GLENDALE – Abrazo Arrowhead Campus (AAC) has enrolled its first patient in the ARID II pivotal study evaluating the Voro® Urologic Scaffold, an investigational implantable device designed to help men regain urinary control following prostate removal surgery. Abrazo Arrowhead is one of only two hospitals in the Region selected to participate in the study.

Dr. Jeffrey A. Stern is leading the study along with Dr. Justin Campagna and Dr. Chandan Kundavaram, all urologists with Academic Urology & Urogynecology of Arizona.   

Developed by Levee Medical®, the Voro Urologic Scaffold is implanted during prostatectomy and designed to provide mechanical support to the urinary sphincter — the muscle responsible for bladder control.

“Post-operative incontinence is one of the most difficult challenges patients face after prostate surgery,” said Dr. Stern. “This is a very important study exploring a promising solution that may help men recover urinary control more quickly and reduce reliance on pads or other protective garments, which can be life changing.”

The device is made from resorbable material like surgical sutures and provides structural support for up to nine months before dissolving. The goal is to support long-term urinary function without requiring a permanent implant.

The study will enroll approximately 266 participants, confirmed to have prostate cancer then screened to meet study criteria, at up to 30 medical centers across the United States, including AAC.

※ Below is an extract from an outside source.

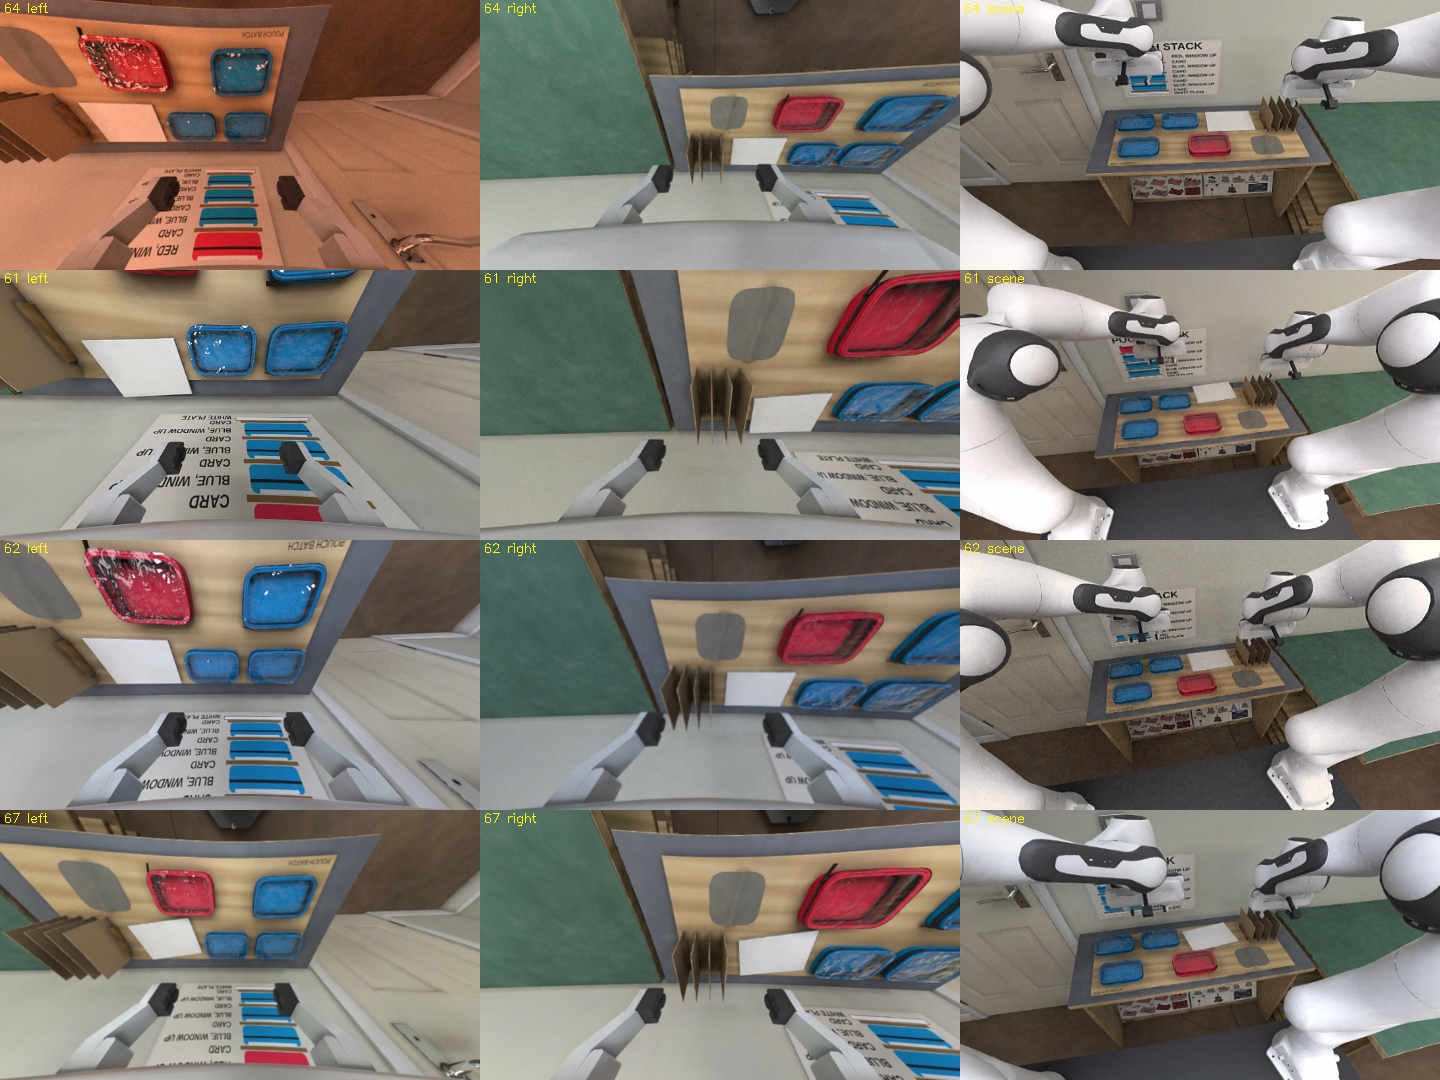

Participants are randomly assigned to either receive the investigational device or undergo standard surgical care. Patients are then followed for up to two years to evaluate safety and effectiveness outcomes.

Urinary incontinence remains a common complication following prostate removal. Studies show up to two-thirds of men report ongoing leakage six months after surgery, and nearly one-third continue to experience symptoms one-year post-procedure.

“We are proud to be involved in this study, because this scaffold is intended to address a major challenge of prostate surgery, both during the initial period of healing and beyond, hopefully improving comfort and quality of life for our patients,” said Dr. Justin Campagna.